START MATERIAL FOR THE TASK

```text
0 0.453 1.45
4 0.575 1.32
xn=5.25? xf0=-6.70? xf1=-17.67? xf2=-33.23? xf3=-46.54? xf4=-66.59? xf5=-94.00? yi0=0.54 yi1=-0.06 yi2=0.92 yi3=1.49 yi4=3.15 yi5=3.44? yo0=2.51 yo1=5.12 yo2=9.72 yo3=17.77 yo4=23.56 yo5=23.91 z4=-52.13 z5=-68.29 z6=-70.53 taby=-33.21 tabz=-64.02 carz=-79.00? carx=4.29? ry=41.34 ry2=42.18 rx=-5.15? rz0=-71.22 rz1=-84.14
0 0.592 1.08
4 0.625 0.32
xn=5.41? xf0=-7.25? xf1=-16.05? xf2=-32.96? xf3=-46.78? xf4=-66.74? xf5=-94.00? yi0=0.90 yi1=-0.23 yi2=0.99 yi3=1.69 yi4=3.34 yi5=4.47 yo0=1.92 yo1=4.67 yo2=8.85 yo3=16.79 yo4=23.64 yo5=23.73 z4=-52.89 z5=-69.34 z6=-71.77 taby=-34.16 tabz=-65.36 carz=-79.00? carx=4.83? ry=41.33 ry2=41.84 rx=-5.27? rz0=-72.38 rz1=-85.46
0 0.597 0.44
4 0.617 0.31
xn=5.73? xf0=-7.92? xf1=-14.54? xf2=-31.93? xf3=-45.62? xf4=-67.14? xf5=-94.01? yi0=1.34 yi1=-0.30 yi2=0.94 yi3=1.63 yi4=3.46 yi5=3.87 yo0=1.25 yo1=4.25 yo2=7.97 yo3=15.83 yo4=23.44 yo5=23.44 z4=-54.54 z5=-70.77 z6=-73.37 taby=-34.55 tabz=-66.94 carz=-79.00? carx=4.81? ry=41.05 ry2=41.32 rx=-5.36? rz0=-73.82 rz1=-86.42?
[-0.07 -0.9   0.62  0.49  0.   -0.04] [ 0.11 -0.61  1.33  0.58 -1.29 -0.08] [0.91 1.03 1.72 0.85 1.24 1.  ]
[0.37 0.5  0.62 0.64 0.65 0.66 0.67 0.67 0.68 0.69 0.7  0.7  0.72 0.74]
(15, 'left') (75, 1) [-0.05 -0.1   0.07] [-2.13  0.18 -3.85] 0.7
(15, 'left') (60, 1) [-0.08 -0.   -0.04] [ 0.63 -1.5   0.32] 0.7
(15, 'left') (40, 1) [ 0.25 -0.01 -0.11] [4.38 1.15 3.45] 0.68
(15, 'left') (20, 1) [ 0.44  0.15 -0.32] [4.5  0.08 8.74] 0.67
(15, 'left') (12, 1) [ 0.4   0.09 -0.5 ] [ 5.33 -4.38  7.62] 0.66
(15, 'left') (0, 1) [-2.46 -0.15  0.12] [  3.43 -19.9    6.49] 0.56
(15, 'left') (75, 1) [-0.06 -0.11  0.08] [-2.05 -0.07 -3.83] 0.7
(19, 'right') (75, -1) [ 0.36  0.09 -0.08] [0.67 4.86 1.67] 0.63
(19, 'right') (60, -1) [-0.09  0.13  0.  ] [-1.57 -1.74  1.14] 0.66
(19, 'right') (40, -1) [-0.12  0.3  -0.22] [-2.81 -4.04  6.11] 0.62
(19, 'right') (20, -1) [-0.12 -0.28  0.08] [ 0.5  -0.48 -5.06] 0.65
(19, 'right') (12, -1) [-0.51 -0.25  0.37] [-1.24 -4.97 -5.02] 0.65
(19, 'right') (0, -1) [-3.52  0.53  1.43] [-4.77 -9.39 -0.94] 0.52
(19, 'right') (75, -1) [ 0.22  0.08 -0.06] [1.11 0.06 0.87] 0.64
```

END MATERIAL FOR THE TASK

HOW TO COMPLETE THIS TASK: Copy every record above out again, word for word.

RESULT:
```text
0 0.453 1.45
4 0.575 1.32
xn=5.25? xf0=-6.70? xf1=-17.67? xf2=-33.23? xf3=-46.54? xf4=-66.59? xf5=-94.00? yi0=0.54 yi1=-0.06 yi2=0.92 yi3=1.49 yi4=3.15 yi5=3.44? yo0=2.51 yo1=5.12 yo2=9.72 yo3=17.77 yo4=23.56 yo5=23.91 z4=-52.13 z5=-68.29 z6=-70.53 taby=-33.21 tabz=-64.02 carz=-79.00? carx=4.29? ry=41.34 ry2=42.18 rx=-5.15? rz0=-71.22 rz1=-84.14
0 0.592 1.08
4 0.625 0.32
xn=5.41? xf0=-7.25? xf1=-16.05? xf2=-32.96? xf3=-46.78? xf4=-66.74? xf5=-94.00? yi0=0.90 yi1=-0.23 yi2=0.99 yi3=1.69 yi4=3.34 yi5=4.47 yo0=1.92 yo1=4.67 yo2=8.85 yo3=16.79 yo4=23.64 yo5=23.73 z4=-52.89 z5=-69.34 z6=-71.77 taby=-34.16 tabz=-65.36 carz=-79.00? carx=4.83? ry=41.33 ry2=41.84 rx=-5.27? rz0=-72.38 rz1=-85.46
0 0.597 0.44
4 0.617 0.31
xn=5.73? xf0=-7.92? xf1=-14.54? xf2=-31.93? xf3=-45.62? xf4=-67.14? xf5=-94.01? yi0=1.34 yi1=-0.30 yi2=0.94 yi3=1.63 yi4=3.46 yi5=3.87 yo0=1.25 yo1=4.25 yo2=7.97 yo3=15.83 yo4=23.44 yo5=23.44 z4=-54.54 z5=-70.77 z6=-73.37 taby=-34.55 tabz=-66.94 carz=-79.00? carx=4.81? ry=41.05 ry2=41.32 rx=-5.36? rz0=-73.82 rz1=-86.42?
[-0.07 -0.9   0.62  0.49  0.   -0.04] [ 0.11 -0.61  1.33  0.58 -1.29 -0.08] [0.91 1.03 1.72 0.85 1.24 1.  ]
[0.37 0.5  0.62 0.64 0.65 0.66 0.67 0.67 0.68 0.69 0.7  0.7  0.72 0.74]
(15, 'left') (75, 1) [-0.05 -0.1   0.07] [-2.13  0.18 -3.85] 0.7
(15, 'left') (60, 1) [-0.08 -0.   -0.04] [ 0.63 -1.5   0.32] 0.7
(15, 'left') (40, 1) [ 0.25 -0.01 -0.11] [4.38 1.15 3.45] 0.68
(15, 'left') (20, 1) [ 0.44  0.15 -0.32] [4.5  0.08 8.74] 0.67
(15, 'left') (12, 1) [ 0.4   0.09 -0.5 ] [ 5.33 -4.38  7.62] 0.66
(15, 'left') (0, 1) [-2.46 -0.15  0.12] [  3.43 -19.9    6.49] 0.56
(15, 'left') (75, 1) [-0.06 -0.11  0.08] [-2.05 -0.07 -3.83] 0.7
(19, 'right') (75, -1) [ 0.36  0.09 -0.08] [0.67 4.86 1.67] 0.63
(19, 'right') (60, -1) [-0.09  0.13  0.  ] [-1.57 -1.74  1.14] 0.66
(19, 'right') (40, -1) [-0.12  0.3  -0.22] [-2.81 -4.04  6.11] 0.62
(19, 'right') (20, -1) [-0.12 -0.28  0.08] [ 0.5  -0.48 -5.06] 0.65
(19, 'right') (12, -1) [-0.51 -0.25  0.37] [-1.24 -4.97 -5.02] 0.65
(19, 'right') (0, -1) [-3.52  0.53  1.43] [-4.77 -9.39 -0.94] 0.52
(19, 'right') (75, -1) [ 0.22  0.08 -0.06] [1.11 0.06 0.87] 0.64
```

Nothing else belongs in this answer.